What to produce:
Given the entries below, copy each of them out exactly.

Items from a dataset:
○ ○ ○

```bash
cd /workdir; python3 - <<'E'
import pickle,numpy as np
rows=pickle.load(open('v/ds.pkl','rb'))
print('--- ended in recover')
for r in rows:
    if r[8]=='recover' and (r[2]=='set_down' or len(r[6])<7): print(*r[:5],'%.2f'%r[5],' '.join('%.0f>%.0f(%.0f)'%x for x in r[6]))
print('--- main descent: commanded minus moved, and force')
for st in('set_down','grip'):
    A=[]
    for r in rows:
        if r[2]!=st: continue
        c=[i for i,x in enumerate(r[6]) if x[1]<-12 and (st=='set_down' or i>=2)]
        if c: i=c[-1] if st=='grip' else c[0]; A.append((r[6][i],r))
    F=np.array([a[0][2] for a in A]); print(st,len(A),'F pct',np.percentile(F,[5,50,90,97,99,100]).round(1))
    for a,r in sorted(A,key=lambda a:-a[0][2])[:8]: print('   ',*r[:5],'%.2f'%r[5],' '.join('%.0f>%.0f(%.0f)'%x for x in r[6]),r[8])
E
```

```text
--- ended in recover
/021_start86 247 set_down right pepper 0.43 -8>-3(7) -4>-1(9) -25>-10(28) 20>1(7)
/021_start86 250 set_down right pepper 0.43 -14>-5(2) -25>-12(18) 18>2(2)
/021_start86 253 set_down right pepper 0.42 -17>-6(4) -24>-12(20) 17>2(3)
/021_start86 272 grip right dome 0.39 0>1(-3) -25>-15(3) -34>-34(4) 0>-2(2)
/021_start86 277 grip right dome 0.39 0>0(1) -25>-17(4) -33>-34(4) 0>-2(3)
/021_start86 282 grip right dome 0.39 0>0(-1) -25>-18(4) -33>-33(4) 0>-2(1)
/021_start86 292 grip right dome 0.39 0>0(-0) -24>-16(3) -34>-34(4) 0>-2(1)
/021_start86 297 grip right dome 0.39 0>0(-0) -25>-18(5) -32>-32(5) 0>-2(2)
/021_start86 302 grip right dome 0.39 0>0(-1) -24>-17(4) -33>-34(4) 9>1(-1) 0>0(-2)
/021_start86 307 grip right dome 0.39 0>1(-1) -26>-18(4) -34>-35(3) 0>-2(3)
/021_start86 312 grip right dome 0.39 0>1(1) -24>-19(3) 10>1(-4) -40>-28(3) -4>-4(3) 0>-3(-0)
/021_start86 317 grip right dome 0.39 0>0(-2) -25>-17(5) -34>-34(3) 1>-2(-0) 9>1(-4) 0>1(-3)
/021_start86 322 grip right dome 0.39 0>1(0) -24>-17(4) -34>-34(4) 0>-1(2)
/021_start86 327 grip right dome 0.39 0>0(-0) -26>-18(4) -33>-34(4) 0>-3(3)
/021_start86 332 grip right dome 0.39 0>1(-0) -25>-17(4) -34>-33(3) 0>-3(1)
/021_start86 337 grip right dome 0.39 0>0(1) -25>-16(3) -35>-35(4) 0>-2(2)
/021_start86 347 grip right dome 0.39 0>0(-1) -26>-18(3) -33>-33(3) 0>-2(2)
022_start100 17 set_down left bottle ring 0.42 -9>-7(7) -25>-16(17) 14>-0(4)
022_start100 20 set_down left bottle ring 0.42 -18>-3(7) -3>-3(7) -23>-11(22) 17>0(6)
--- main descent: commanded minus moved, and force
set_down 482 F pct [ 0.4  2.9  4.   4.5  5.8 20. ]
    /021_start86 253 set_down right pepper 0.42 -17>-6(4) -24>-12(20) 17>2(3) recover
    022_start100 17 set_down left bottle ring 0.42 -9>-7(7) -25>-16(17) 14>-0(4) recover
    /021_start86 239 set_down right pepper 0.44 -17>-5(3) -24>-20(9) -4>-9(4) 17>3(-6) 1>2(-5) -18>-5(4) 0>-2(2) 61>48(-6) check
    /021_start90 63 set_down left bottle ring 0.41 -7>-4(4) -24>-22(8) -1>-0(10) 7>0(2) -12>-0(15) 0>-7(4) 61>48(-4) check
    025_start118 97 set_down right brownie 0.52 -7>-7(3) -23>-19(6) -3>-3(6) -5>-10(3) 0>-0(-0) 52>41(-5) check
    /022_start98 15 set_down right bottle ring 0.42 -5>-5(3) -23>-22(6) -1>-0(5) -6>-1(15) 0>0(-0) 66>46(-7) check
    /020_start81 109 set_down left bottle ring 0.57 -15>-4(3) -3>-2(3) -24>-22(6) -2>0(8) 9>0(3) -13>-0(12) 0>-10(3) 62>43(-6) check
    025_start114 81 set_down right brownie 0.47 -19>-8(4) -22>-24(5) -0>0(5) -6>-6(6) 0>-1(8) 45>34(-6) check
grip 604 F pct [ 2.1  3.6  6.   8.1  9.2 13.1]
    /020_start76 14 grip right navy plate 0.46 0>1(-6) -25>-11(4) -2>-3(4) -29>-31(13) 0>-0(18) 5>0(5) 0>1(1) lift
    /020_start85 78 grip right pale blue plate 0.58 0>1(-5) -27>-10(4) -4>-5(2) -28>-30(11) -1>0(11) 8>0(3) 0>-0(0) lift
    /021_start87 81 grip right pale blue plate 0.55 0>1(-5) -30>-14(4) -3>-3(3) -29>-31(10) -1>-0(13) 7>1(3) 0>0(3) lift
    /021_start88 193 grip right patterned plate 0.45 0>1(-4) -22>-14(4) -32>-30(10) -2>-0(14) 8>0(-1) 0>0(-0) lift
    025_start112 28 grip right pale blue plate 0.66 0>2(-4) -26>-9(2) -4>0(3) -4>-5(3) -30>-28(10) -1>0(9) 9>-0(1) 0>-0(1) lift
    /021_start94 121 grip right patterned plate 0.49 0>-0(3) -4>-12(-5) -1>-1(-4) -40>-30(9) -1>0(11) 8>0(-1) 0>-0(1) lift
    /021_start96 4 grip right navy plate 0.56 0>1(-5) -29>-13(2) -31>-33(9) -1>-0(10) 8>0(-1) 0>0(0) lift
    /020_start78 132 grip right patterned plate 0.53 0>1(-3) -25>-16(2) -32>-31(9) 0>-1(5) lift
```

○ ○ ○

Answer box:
```bash
cd /workdir; python3 - <<'E'
import pickle,numpy as np
rows=pickle.load(open('v/ds.pkl','rb'))
print('--- ended in recover')
for r in rows:
    if r[8]=='recover' and (r[2]=='set_down' or len(r[6])<7): print(*r[:5],'%.2f'%r[5],' '.join('%.0f>%.0f(%.0f)'%x for x in r[6]))
print('--- main descent: commanded minus moved, and force')
for st in('set_down','grip'):
    A=[]
    for r in rows:
        if r[2]!=st: continue
        c=[i for i,x in enumerate(r[6]) if x[1]<-12 and (st=='set_down' or i>=2)]
        if c: i=c[-1] if st=='grip' else c[0]; A.append((r[6][i],r))
    F=np.array([a[0][2] for a in A]); print(st,len(A),'F pct',np.percentile(F,[5,50,90,97,99,100]).round(1))
    for a,r in sorted(A,key=lambda a:-a[0][2])[:8]: print('   ',*r[:5],'%.2f'%r[5],' '.join('%.0f>%.0f(%.0f)'%x for x in r[6]),r[8])
E
```

```text
--- ended in recover
/021_start86 247 set_down right pepper 0.43 -8>-3(7) -4>-1(9) -25>-10(28) 20>1(7)
/021_start86 250 set_down right pepper 0.43 -14>-5(2) -25>-12(18) 18>2(2)
/021_start86 253 set_down right pepper 0.42 -17>-6(4) -24>-12(20) 17>2(3)
/021_start86 272 grip right dome 0.39 0>1(-3) -25>-15(3) -34>-34(4) 0>-2(2)
/021_start86 277 grip right dome 0.39 0>0(1) -25>-17(4) -33>-34(4) 0>-2(3)
/021_start86 282 grip right dome 0.39 0>0(-1) -25>-18(4) -33>-33(4) 0>-2(1)
/021_start86 292 grip right dome 0.39 0>0(-0) -24>-16(3) -34>-34(4) 0>-2(1)
/021_start86 297 grip right dome 0.39 0>0(-0) -25>-18(5) -32>-32(5) 0>-2(2)
/021_start86 302 grip right dome 0.39 0>0(-1) -24>-17(4) -33>-34(4) 9>1(-1) 0>0(-2)
/021_start86 307 grip right dome 0.39 0>1(-1) -26>-18(4) -34>-35(3) 0>-2(3)
/021_start86 312 grip right dome 0.39 0>1(1) -24>-19(3) 10>1(-4) -40>-28(3) -4>-4(3) 0>-3(-0)
/021_start86 317 grip right dome 0.39 0>0(-2) -25>-17(5) -34>-34(3) 1>-2(-0) 9>1(-4) 0>1(-3)
/021_start86 322 grip right dome 0.39 0>1(0) -24>-17(4) -34>-34(4) 0>-1(2)
/021_start86 327 grip right dome 0.39 0>0(-0) -26>-18(4) -33>-34(4) 0>-3(3)
/021_start86 332 grip right dome 0.39 0>1(-0) -25>-17(4) -34>-33(3) 0>-3(1)
/021_start86 337 grip right dome 0.39 0>0(1) -25>-16(3) -35>-35(4) 0>-2(2)
/021_start86 347 grip right dome 0.39 0>0(-1) -26>-18(3) -33>-33(3) 0>-2(2)
022_start100 17 set_down left bottle ring 0.42 -9>-7(7) -25>-16(17) 14>-0(4)
022_start100 20 set_down left bottle ring 0.42 -18>-3(7) -3>-3(7) -23>-11(22) 17>0(6)
--- main descent: commanded minus moved, and force
set_down 482 F pct [ 0.4  2.9  4.   4.5  5.8 20. ]
    /021_start86 253 set_down right pepper 0.42 -17>-6(4) -24>-12(20) 17>2(3) recover
    022_start100 17 set_down left bottle ring 0.42 -9>-7(7) -25>-16(17) 14>-0(4) recover
    /021_start86 239 set_down right pepper 0.44 -17>-5(3) -24>-20(9) -4>-9(4) 17>3(-6) 1>2(-5) -18>-5(4) 0>-2(2) 61>48(-6) check
    /021_start90 63 set_down left bottle ring 0.41 -7>-4(4) -24>-22(8) -1>-0(10) 7>0(2) -12>-0(15) 0>-7(4) 61>48(-4) check
    025_start118 97 set_down right brownie 0.52 -7>-7(3) -23>-19(6) -3>-3(6) -5>-10(3) 0>-0(-0) 52>41(-5) check
    /022_start98 15 set_down right bottle ring 0.42 -5>-5(3) -23>-22(6) -1>-0(5) -6>-1(15) 0>0(-0) 66>46(-7) check
    /020_start81 109 set_down left bottle ring 0.57 -15>-4(3) -3>-2(3) -24>-22(6) -2>0(8) 9>0(3) -13>-0(12) 0>-10(3) 62>43(-6) check
    025_start114 81 set_down right brownie 0.47 -19>-8(4) -22>-24(5) -0>0(5) -6>-6(6) 0>-1(8) 45>34(-6) check
grip 604 F pct [ 2.1  3.6  6.   8.1  9.2 13.1]
    /020_start76 14 grip right navy plate 0.46 0>1(-6) -25>-11(4) -2>-3(4) -29>-31(13) 0>-0(18) 5>0(5) 0>1(1) lift
    /020_start85 78 grip right pale blue plate 0.58 0>1(-5) -27>-10(4) -4>-5(2) -28>-30(11) -1>0(11) 8>0(3) 0>-0(0) lift
    /021_start87 81 grip right pale blue plate 0.55 0>1(-5) -30>-14(4) -3>-3(3) -29>-31(10) -1>-0(13) 7>1(3) 0>0(3) lift
    /021_start88 193 grip right patterned plate 0.45 0>1(-4) -22>-14(4) -32>-30(10) -2>-0(14) 8>0(-1) 0>0(-0) lift
    025_start112 28 grip right pale blue plate 0.66 0>2(-4) -26>-9(2) -4>0(3) -4>-5(3) -30>-28(10) -1>0(9) 9>-0(1) 0>-0(1) lift
    /021_start94 121 grip right patterned plate 0.49 0>-0(3) -4>-12(-5) -1>-1(-4) -40>-30(9) -1>0(11) 8>0(-1) 0>-0(1) lift
    /021_start96 4 grip right navy plate 0.56 0>1(-5) -29>-13(2) -31>-33(9) -1>-0(10) 8>0(-1) 0>0(0) lift
    /020_start78 132 grip right patterned plate 0.53 0>1(-3) -25>-16(2) -32>-31(9) 0>-1(5) lift
```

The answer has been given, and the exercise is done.